6 cores really aren't necessary at all. That would destroy battery life for no reason and Apple is know for being conservative in terms of "numbers" for specs. Besides all the people that are saying 6 cores will come are people that don't understand Apple.
 
6 cores really aren't necessary at all. That would destroy battery life for no reason and Apple is know for being conservative in terms of "numbers" for specs. Besides all the people that are saying 6 cores will come are people that don't understand Apple.

I agree. I think a Apple A8X with Quad Core Graphics.
 
Doesn't the A7 already have quad core graphics? Speculation is that the A8 will have at least quad core and perhaps a 6 core gpu. Any A8X would need to trump that.
 
Doesn't the A7 already have quad core graphics? Speculation is that the A8 will have at least quad core and perhaps a 6 core gpu. Any A8X would need to trump that.

You're right about the Quad-Core GPU in the regular A8, which I was surprised about!

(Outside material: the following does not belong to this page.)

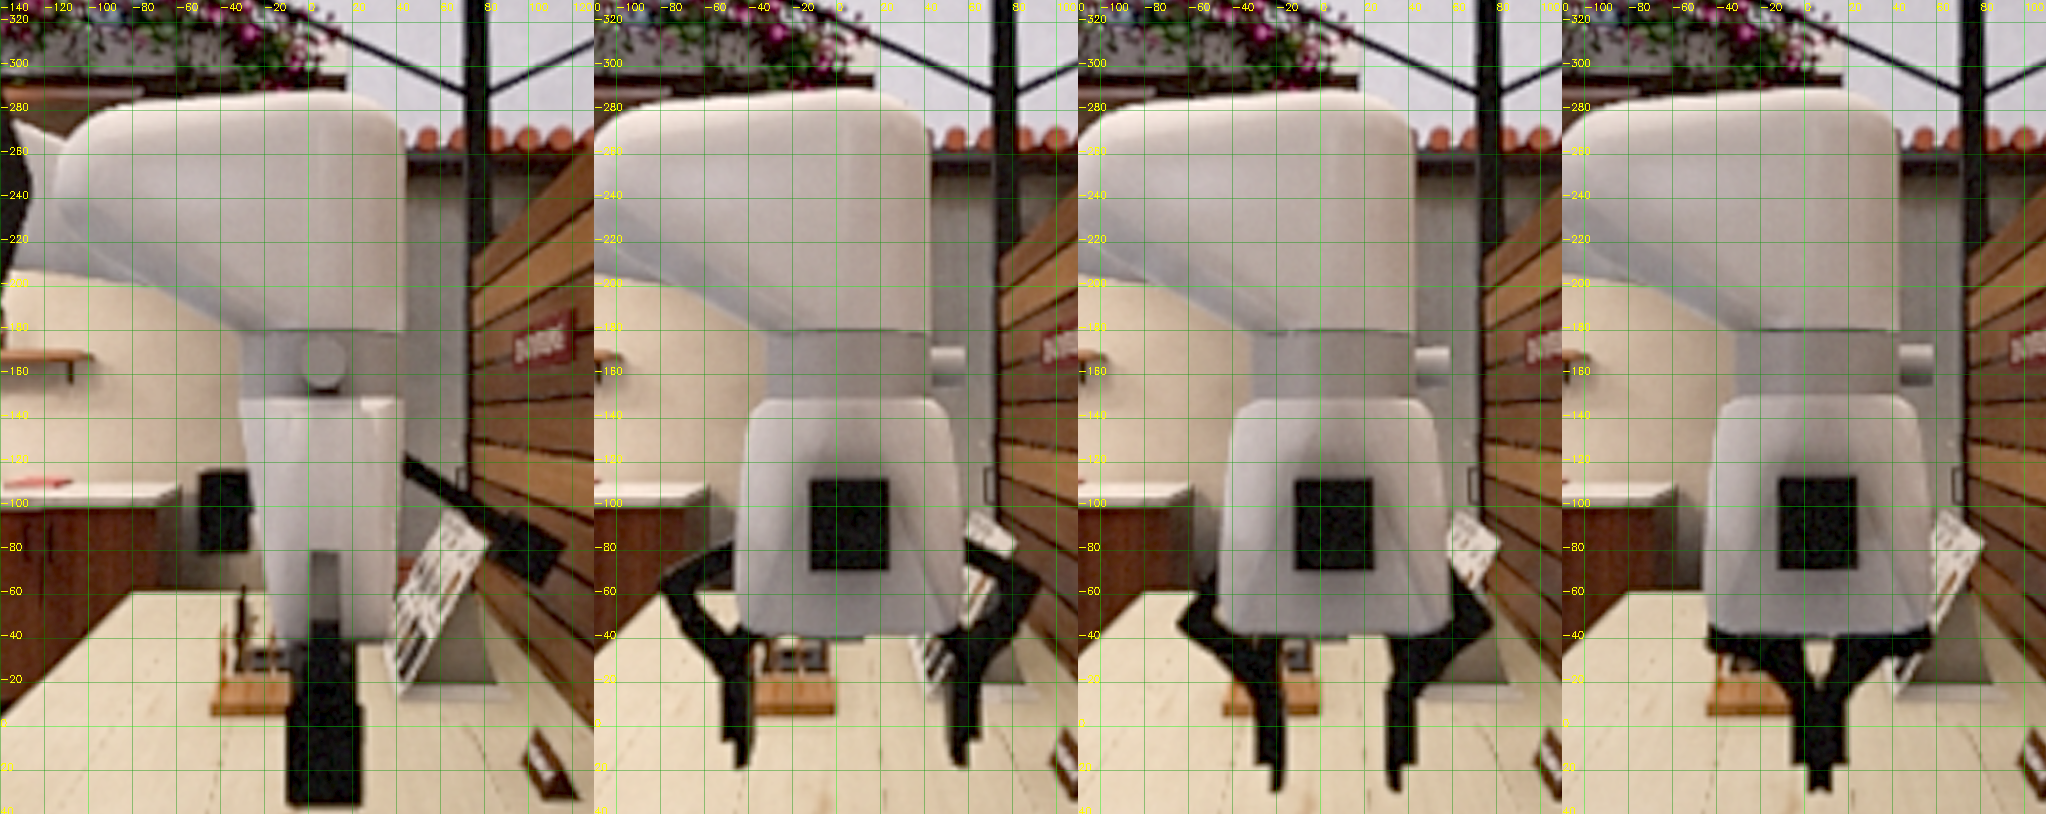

I suspect it could be 6-core then, unless is just stands for a faster clocked graphics chip compared to the chip in the iPhone 6?
 
6 cores really aren't necessary at all. That would destroy battery life for no reason and Apple is know for being conservative in terms of "numbers" for specs. Besides all the people that are saying 6 cores will come are people that don't understand Apple.
It is hard to say "it is unnecessary", when for graphics workloads it is always fine to throw more "cores" and then run the whole GPU at a lower clock speed to achieve better performance (vertical v. horizontal scaling, eh), well, at the same power budget. It just depends on what the SOC architects prioritize in the complex balancing.